MATRIXSYNTH: The The Future (?) of the Access Virus


Friday, June 23, 2017

The The Future (?) of the Access Virus


synthmorph has a speculative post up on the future of the Access Virus here. What makes this one interesting is it goes into the reliance of ever obsolete DSP chips. It also lists out the chips used for each Virus. I never managed to pick up a Virus, because every time I was about to be ready a new model would come out. I wanted to pick up one Virus that covered all previous Viruses, which still leads me to the question if the latest can cover the character of previous incarnations. If anyone has an opinion, feel free to leave a comment.

"First we should talk a bit about the special computing chip, the heart of every Virus synthesizer, a certain version of the Motorola 56k DSP (digital signal processors). The origin of the DSP 56000 series came from Motorola's requests to the U.S. Music Industries as to which DSP architecture features they would need to produce synthesizers and other keyboards.
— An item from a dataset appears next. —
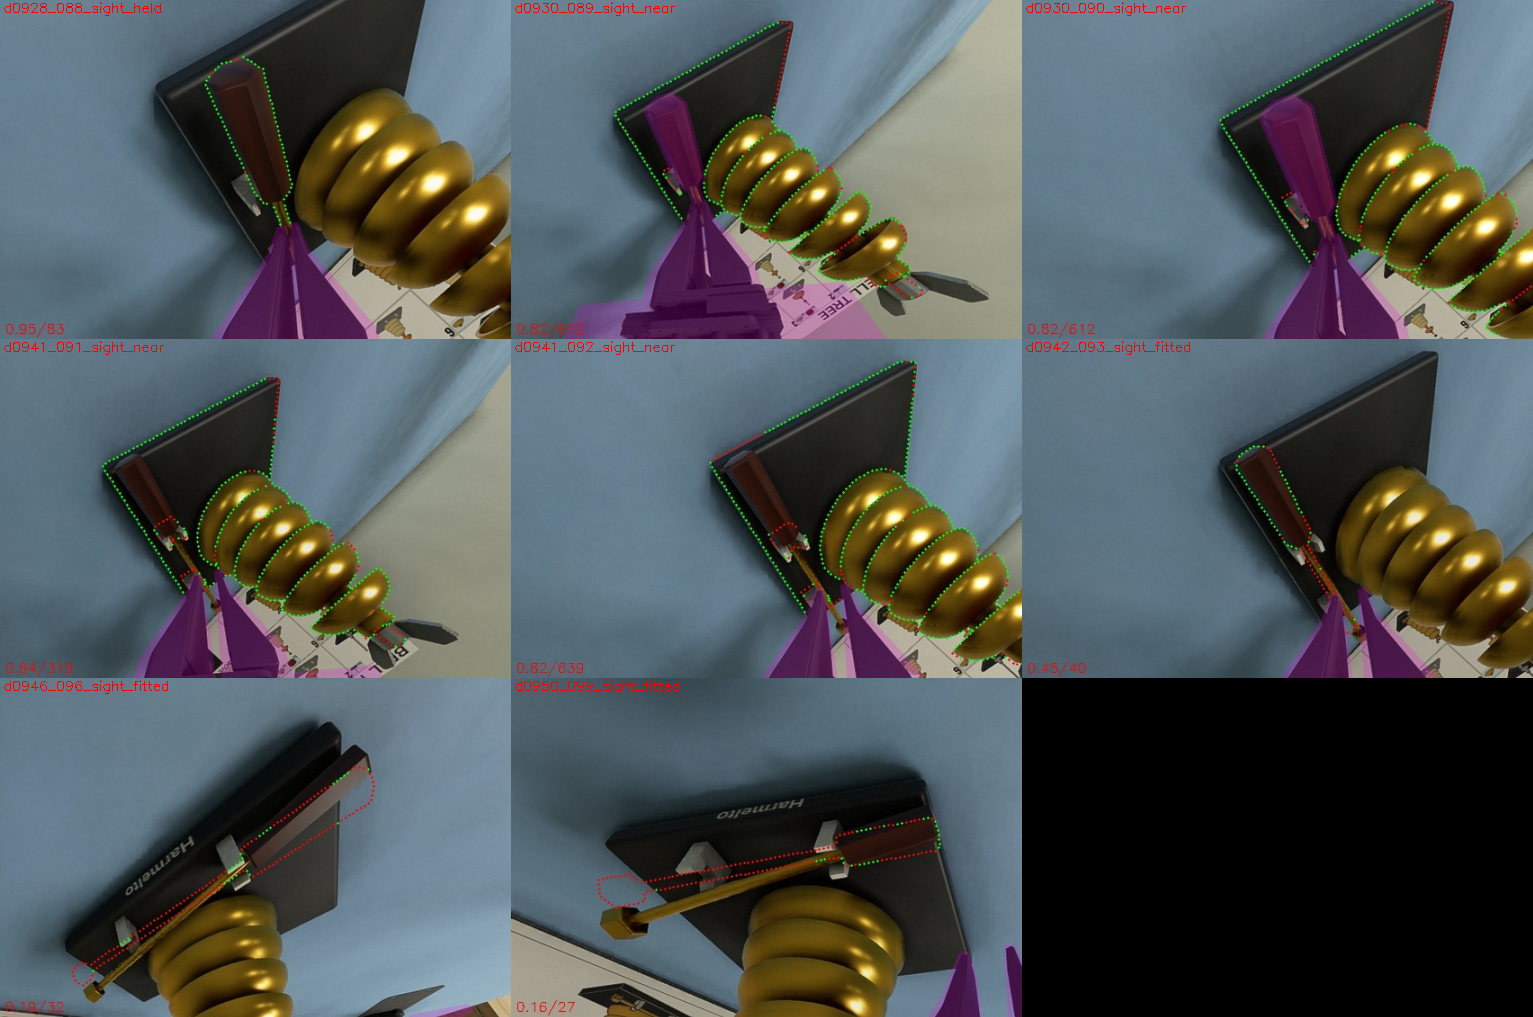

This happened in the mid 1980s when the Japanese music industry introduced digital keyboards using ASICs (Application Specific Intergrated ICs), and started dominating this field previously exclusive to US manufacturers. Yamaha, Korg, Roland and others started to outdate Moog, ARP, Oberheim and Sequential Circuits. The result of this request was the birth of the first Motorola 56000 digital signal processor (DSP) generation in 1986. These 56k chips were used widespread also in the audio industry since the mid 90s, not just in hardware synthesizers and effect processors, but appeared as an auxiliary digital signal processor for audio functions in some high-end multimedia computers, like the NeXT, the Atari Falcon or the Silicon Graphics Indigo workstations...

As you certainly know, Virus is a digital synthesizer, with a 56k DSP running software code to generate and modify all aspects of the sounds, these are the exact models:
1997 Virus A - 1 x Motorola DSP 56303
1999 Virus B - 1 x Motorola DSP 56311
2002 Virus C - 1 x Freescale DSP 56362
2005 Virus TI - 2 x Freescale DSP 56367 - 2x150 MHz
2009 Virus TI2 - 2 x Freescale DSP 56321 - 2x275 MHz."

1 comment:

  1. I have both a virus B and a TI desk model.
    The B sits in a rack unplugged and unloved like most of my gear.
    The TI is one of the few pieces of gear I still use.used it yesterday on something I'm working on.
    I love my access synths but since going mostly ableton and plugins I don't use much hardware.
    I have a lot if hardware. Can't bear to sell it since they mostly have little value.